這一日,船隊停在一個名叫上泱的水邊小城,連續幾天不是睡船上就是睡帳篷,原想著今日可以睡在屋裏,白景源期待了老半天,結果那倆老頭愣是纏著他聊到半夜,直到他祭出裝睡大招,這才得以脫身。
想著明日天不見亮又要啟程,他就超想哭一場!
實在是太難了啊!
這倆老頭也不知吃錯了什麽藥,明知他這人固執,不可能接受他們的“推銷”,還是天天都來,一來就是一天,不論在哪,隻要他們在,他就得規規矩矩的跪坐,連手都不敢亂擺。
老天呐!他還是個孩子啊!萬一長不高,怪誰呢?
畢竟這個,遺傳占一定因素,後天環境也有很大影響啊!
“呼”
白景源倆眼呆滯長舒口氣,伸直跪得沒知覺的腿,先毫無形象的坐了半晌,才仰頭躺了下去。

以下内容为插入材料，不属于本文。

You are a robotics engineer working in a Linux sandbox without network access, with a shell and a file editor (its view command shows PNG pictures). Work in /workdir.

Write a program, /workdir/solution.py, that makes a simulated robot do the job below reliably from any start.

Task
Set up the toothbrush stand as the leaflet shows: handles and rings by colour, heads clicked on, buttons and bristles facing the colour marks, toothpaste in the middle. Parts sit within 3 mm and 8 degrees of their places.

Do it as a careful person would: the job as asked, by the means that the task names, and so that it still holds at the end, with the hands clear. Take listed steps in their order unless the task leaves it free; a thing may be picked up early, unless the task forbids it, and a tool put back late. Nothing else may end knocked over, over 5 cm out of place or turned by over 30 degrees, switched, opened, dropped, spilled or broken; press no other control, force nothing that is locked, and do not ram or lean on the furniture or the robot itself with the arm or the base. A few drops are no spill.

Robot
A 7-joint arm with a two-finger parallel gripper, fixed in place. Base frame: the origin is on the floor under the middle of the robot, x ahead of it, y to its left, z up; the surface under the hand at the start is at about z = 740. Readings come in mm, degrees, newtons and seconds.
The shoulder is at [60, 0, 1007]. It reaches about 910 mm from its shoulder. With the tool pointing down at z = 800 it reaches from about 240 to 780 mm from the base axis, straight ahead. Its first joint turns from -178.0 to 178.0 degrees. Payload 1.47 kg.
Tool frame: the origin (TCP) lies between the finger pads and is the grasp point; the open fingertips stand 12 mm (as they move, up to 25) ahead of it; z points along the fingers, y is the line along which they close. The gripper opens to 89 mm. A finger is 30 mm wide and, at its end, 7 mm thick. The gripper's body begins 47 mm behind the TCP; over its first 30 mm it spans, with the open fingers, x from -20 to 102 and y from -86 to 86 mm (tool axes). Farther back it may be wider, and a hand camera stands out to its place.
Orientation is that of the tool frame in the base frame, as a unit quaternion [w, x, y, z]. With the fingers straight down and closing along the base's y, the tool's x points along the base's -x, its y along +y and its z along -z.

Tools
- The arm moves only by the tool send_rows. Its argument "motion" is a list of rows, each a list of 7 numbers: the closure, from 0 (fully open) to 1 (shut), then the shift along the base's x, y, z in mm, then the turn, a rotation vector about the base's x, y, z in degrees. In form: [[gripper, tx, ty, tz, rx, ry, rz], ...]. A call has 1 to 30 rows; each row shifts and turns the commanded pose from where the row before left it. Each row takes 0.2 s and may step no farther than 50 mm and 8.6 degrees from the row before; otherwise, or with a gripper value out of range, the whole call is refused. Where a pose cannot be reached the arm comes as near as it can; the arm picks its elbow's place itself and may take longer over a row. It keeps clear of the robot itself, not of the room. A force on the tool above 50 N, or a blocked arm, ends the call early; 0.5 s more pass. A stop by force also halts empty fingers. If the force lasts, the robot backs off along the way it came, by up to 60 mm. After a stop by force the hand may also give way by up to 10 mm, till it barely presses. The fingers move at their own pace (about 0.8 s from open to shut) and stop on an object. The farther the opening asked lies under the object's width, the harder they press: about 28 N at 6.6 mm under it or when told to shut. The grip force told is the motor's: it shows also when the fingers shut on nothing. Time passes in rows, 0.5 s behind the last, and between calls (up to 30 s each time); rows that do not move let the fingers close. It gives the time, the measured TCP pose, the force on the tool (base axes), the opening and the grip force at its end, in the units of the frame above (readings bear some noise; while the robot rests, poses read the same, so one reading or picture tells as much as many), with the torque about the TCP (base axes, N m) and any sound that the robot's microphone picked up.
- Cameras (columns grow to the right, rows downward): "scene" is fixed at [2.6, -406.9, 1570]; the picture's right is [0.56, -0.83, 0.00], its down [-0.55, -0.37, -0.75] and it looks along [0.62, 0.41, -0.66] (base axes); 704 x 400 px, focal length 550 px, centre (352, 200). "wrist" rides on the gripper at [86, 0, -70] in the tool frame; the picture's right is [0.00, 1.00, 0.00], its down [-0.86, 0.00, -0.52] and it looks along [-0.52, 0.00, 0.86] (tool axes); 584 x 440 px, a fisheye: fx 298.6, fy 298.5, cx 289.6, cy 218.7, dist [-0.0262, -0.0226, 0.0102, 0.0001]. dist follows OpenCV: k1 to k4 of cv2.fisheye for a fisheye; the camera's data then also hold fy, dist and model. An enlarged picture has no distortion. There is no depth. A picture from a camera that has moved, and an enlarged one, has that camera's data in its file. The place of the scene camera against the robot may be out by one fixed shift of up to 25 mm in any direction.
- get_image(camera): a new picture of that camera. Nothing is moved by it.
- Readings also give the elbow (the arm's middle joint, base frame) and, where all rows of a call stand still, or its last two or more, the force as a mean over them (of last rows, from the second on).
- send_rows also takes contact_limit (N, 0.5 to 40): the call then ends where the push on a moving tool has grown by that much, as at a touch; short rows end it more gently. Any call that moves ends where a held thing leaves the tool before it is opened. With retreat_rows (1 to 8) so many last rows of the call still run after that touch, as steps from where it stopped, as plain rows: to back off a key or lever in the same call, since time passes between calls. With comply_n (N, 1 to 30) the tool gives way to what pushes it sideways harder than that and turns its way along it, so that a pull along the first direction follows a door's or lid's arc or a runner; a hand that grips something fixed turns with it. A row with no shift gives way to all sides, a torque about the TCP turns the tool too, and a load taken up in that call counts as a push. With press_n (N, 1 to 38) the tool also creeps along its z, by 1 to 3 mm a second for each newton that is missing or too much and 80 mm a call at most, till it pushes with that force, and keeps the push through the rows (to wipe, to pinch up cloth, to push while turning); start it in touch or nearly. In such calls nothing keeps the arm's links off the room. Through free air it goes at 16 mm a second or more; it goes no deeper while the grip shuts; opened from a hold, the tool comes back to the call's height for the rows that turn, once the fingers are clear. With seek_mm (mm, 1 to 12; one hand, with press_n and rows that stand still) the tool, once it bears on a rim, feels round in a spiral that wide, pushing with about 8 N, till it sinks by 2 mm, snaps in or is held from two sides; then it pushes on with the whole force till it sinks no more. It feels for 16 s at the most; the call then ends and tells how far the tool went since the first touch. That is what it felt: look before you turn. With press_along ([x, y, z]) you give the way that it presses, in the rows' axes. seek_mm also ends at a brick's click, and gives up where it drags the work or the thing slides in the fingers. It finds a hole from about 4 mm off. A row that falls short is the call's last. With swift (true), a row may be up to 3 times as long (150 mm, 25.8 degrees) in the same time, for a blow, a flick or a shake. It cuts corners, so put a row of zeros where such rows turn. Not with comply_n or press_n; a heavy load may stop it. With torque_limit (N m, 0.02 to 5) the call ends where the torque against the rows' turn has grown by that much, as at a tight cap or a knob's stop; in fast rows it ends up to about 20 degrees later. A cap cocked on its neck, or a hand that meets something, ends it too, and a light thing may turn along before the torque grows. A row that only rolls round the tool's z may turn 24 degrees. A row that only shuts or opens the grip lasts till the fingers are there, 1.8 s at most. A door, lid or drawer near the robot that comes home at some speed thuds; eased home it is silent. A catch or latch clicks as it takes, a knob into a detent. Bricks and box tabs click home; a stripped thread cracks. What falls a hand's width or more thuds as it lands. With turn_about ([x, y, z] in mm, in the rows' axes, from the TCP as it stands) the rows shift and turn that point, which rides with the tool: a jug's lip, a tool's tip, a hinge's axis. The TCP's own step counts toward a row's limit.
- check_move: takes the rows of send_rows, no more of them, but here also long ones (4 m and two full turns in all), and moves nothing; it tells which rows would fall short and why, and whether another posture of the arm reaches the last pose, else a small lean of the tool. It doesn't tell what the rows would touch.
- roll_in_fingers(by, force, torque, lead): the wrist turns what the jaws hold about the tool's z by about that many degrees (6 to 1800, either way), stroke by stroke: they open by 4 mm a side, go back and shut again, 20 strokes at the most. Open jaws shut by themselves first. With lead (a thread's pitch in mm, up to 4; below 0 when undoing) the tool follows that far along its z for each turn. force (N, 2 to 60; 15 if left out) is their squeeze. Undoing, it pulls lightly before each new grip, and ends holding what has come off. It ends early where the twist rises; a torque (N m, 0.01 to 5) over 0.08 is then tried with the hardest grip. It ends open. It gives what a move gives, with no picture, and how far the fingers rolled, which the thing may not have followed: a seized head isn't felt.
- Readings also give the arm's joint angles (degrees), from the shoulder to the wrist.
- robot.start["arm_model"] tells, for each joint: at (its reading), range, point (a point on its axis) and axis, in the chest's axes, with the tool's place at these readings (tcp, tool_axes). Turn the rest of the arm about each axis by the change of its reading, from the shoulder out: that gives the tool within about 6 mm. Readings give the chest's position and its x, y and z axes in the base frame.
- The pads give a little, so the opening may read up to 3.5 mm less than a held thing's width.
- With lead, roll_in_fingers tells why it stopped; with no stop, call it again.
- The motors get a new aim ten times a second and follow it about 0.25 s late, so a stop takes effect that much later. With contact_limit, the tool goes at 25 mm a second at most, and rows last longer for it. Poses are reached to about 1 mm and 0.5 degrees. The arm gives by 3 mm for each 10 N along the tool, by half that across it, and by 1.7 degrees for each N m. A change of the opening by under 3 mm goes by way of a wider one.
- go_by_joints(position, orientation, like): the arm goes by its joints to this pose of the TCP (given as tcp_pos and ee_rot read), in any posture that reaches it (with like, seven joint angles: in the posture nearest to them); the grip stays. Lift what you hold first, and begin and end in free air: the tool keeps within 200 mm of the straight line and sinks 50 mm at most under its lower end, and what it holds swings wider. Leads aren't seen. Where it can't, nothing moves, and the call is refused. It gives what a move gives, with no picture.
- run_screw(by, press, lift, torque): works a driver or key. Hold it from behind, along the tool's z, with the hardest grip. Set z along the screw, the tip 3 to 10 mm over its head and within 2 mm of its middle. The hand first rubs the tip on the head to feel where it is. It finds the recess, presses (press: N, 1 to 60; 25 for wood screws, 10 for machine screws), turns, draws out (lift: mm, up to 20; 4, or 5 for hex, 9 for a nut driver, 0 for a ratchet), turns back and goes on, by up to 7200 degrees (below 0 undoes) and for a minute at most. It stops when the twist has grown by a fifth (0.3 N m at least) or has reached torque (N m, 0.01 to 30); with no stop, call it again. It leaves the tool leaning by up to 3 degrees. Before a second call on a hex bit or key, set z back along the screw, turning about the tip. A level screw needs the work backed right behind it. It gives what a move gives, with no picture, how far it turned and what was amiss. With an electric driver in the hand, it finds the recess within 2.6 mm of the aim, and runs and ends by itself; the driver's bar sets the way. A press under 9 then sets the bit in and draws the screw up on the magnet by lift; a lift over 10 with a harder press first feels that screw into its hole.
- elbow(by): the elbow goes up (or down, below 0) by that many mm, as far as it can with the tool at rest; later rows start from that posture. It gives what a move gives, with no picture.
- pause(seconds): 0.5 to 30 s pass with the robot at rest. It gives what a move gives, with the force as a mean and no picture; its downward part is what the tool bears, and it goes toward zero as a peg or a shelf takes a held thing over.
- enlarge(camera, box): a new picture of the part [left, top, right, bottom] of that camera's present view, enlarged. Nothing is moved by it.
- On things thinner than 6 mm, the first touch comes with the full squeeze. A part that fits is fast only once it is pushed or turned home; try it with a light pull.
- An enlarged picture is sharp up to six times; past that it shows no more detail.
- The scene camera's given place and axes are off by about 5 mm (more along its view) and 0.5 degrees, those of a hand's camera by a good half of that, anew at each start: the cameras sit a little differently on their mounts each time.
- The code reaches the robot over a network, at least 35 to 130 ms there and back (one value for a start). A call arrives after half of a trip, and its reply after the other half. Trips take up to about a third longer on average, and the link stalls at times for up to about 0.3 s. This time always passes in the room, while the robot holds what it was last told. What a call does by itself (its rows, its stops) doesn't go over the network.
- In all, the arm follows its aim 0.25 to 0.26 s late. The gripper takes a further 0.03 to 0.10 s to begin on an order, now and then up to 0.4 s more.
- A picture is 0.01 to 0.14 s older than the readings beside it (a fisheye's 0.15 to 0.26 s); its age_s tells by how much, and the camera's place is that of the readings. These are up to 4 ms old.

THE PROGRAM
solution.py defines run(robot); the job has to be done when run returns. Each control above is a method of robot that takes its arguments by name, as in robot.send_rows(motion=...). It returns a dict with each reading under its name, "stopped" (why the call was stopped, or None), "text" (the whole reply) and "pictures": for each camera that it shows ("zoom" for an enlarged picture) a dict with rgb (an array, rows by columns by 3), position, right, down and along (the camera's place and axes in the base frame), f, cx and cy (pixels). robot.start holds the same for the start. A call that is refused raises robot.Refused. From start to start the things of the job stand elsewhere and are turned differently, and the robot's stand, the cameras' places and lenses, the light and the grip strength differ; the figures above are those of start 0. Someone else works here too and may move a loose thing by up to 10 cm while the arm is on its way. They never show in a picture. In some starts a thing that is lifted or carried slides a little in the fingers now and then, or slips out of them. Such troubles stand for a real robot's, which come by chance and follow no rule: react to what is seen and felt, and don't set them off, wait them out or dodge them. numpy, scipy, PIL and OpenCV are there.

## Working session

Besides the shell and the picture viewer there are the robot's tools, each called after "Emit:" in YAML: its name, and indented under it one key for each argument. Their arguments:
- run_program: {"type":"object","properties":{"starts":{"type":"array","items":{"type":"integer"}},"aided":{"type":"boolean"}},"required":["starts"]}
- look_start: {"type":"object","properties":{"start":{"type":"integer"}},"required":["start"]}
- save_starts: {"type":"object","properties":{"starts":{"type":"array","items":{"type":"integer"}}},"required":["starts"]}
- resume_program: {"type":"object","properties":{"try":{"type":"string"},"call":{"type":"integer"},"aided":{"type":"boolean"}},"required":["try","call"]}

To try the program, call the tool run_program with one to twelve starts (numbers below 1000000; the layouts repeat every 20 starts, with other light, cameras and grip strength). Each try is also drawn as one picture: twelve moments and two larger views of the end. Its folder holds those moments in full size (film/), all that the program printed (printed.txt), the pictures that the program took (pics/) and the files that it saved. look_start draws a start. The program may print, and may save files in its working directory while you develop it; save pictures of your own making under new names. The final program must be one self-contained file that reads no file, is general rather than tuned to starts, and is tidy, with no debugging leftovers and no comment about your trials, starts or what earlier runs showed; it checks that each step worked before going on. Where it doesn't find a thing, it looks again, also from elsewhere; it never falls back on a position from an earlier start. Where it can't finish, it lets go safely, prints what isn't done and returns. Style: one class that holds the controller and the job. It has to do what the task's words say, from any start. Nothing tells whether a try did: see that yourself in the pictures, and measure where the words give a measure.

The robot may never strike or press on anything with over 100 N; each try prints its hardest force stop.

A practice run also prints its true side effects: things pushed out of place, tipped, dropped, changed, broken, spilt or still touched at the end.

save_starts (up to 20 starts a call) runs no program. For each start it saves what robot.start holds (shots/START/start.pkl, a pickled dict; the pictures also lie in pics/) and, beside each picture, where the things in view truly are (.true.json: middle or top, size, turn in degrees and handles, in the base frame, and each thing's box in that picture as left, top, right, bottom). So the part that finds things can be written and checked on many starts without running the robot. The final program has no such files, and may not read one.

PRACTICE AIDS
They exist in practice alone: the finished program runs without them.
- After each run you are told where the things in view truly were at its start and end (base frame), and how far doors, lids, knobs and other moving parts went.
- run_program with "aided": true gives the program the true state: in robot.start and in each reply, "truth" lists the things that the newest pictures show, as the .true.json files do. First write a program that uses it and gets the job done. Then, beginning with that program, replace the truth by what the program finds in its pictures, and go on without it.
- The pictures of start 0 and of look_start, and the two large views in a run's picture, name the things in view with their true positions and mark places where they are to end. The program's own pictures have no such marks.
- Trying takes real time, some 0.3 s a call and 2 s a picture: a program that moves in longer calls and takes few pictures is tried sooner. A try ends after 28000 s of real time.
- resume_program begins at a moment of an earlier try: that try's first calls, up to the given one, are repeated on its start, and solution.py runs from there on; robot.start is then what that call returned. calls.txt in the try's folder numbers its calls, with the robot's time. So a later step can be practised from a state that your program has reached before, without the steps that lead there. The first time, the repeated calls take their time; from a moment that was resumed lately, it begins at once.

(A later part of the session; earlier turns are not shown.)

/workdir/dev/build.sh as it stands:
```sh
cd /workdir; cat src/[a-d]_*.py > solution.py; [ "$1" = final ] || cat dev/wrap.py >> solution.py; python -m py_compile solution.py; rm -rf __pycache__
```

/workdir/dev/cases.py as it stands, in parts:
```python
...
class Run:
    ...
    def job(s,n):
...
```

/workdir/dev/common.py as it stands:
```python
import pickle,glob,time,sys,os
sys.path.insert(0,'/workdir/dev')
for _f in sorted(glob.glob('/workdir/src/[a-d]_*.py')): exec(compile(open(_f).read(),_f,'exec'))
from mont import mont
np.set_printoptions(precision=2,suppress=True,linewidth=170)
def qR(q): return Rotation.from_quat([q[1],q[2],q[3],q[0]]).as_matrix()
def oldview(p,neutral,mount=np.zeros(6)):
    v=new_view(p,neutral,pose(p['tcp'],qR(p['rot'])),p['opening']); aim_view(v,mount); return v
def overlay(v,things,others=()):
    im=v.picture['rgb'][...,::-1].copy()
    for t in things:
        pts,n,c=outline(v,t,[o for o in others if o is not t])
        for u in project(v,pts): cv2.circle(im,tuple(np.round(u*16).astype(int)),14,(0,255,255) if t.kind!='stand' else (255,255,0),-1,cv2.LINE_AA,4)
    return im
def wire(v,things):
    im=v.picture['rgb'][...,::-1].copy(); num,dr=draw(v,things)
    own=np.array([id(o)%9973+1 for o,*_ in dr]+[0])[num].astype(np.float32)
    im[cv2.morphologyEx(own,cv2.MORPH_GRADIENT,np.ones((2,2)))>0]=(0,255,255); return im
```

光滑的葦席鋪在厚厚的草墊上,整齊的龜甲席花摸起來微微硌手。
被這倆老頭整得,他最近都有點恨這個世界了。
“我要坐會兒。”
有氣無力的吩咐完,侍者立刻上前將他抱到臥榻邊的躺椅上,抖開一床薄絲被,像往常那樣蓋在他身上。
白景源舒服的半躺著,愣愣的看著不遠處帳子上精美的花紋,腦子放空,感覺這一刻真是這一整天裏最幸福的時刻。
也是可憐,好不容易讓木匠給他造出合心意的椅子,卻不敢光明正大的坐。
在這個禮儀與家具緊密捆綁的年代,別說在躺椅上葛優躺了,就是坐姿不正都會挨噴,他現在連一天吃三頓都不敢,自是沒那麽頭鐵,膽敢挑戰這個全世界都遵從的規則。
大概在那些“君子”眼裏,隻有這樣痛苦的生活方式,才配得上他們高潔的品格吧!
自古就是這樣,得來不容易的,才會格外珍惜。
“昔年魯靈公擅弈,自以為棋藝蓋世,難免驕狂,便讓人尋訪棋藝高超之人想要一一戰勝。